The village was first mentioned in 1200 as Sulen and maybe in 1169 as well. The etymology is unclear. It is called Oud (old) to distinguish from Zuilen which is nowadays a neighbourhood of the city of Utrecht. Oud-Zuilen started as a little village probably near the castle.

Zuylen Castle dates from at least 1178, and the wooden castle Tule from 883 could have been its predecessor. The van Borselen family who owned the castle were in dispute with the city of Utrecht, and the castle was destroyed in 1422 by angry citizens. In 1520, the castle was rebuilt. The current castle dates from the 18th century and is now a museum.

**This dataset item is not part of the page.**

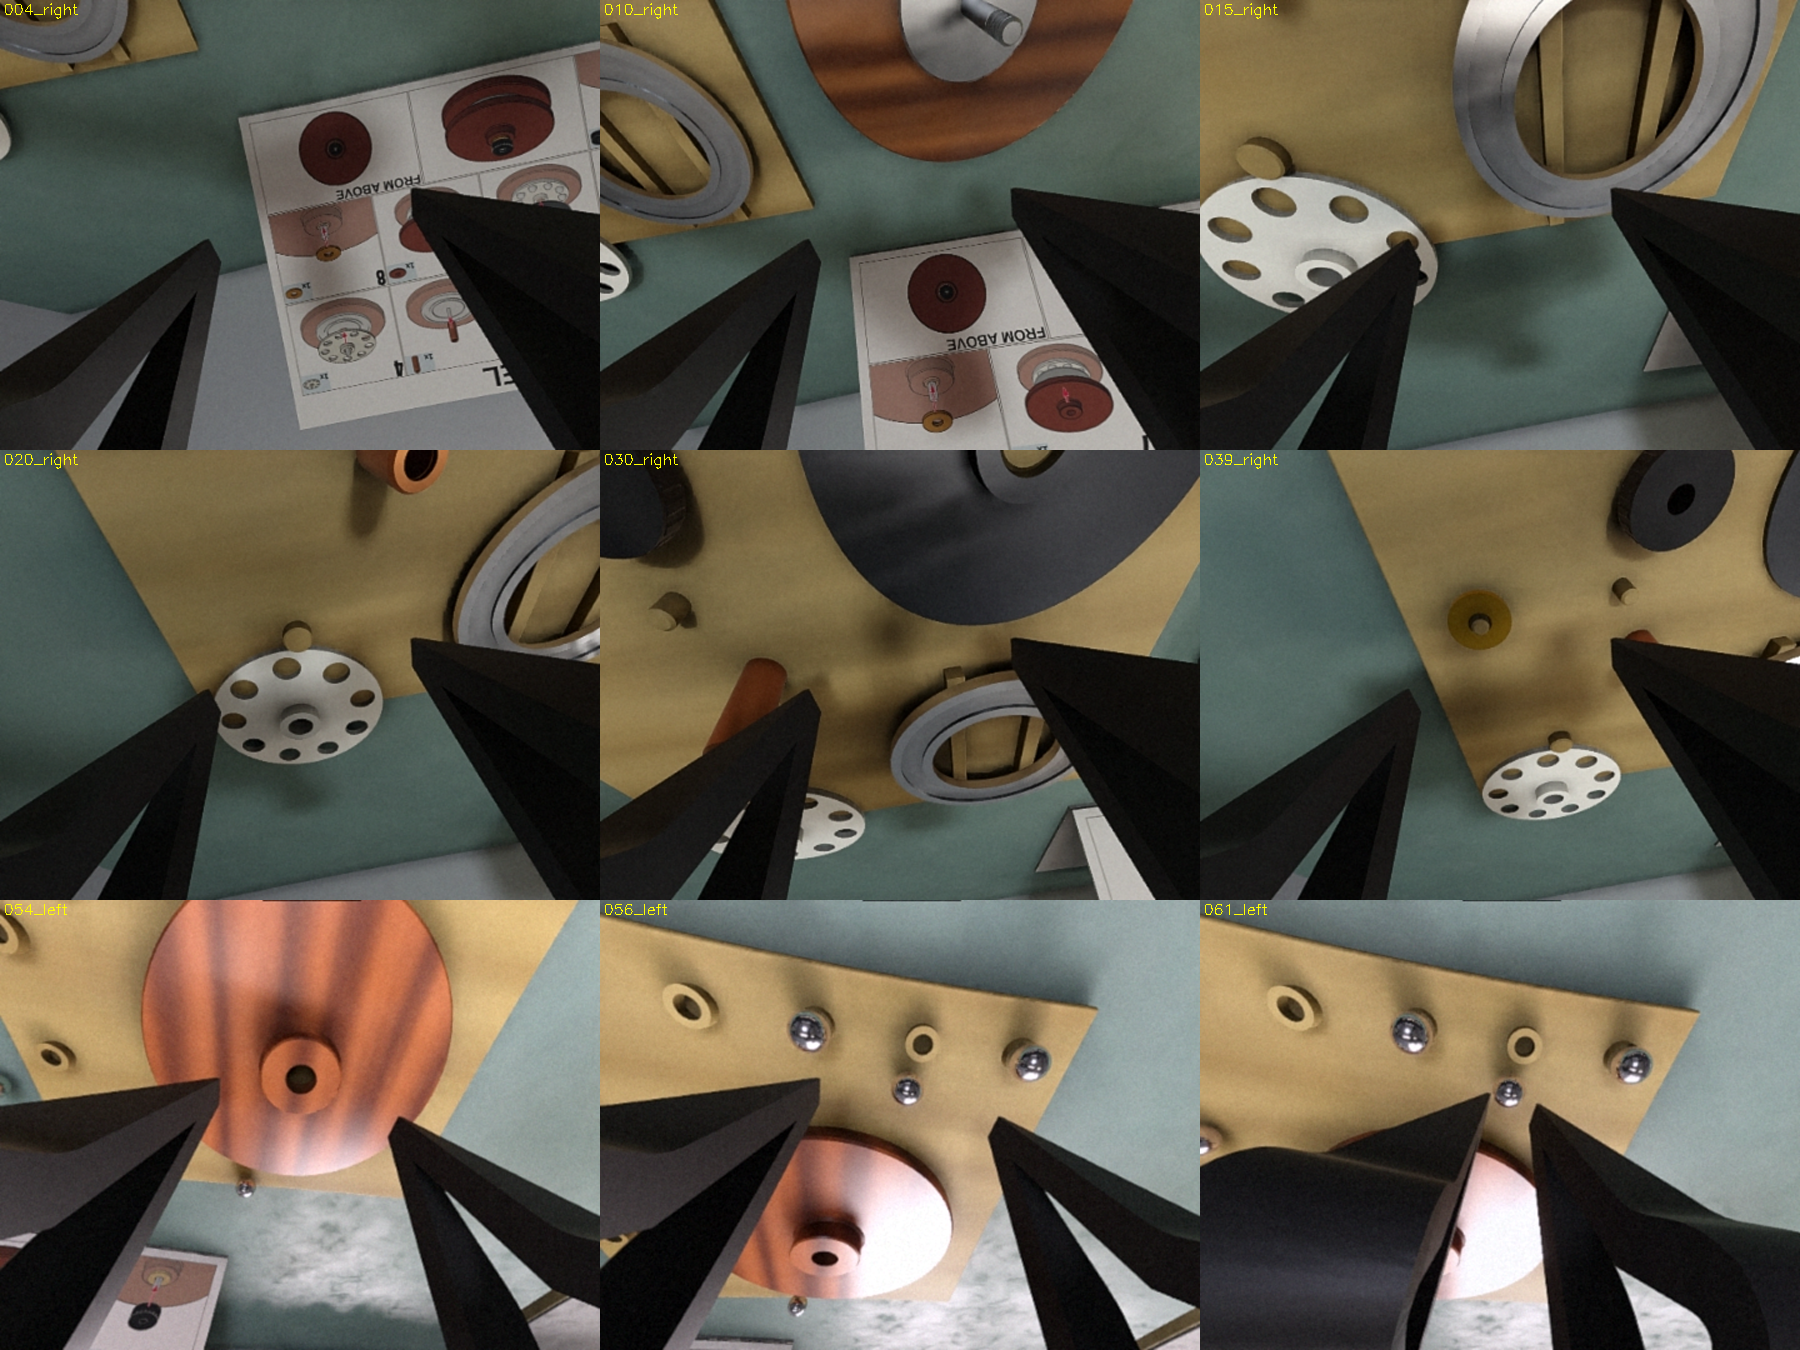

A chapel in Oud-Zuilen was first mentioned in 1050. The Dutch Reformed Church was built in 1654, but lost in a fire in 1847, however some parts like the cartouches were salvaged. In 1840, Oud-Zuilen was home to 318 people. In 1954, the municipality was dissolved. Oud-Zuilen and the hamlet Oostwaard were transferred to Maarssen, and the remainder became a neighbourhood of Utrecht.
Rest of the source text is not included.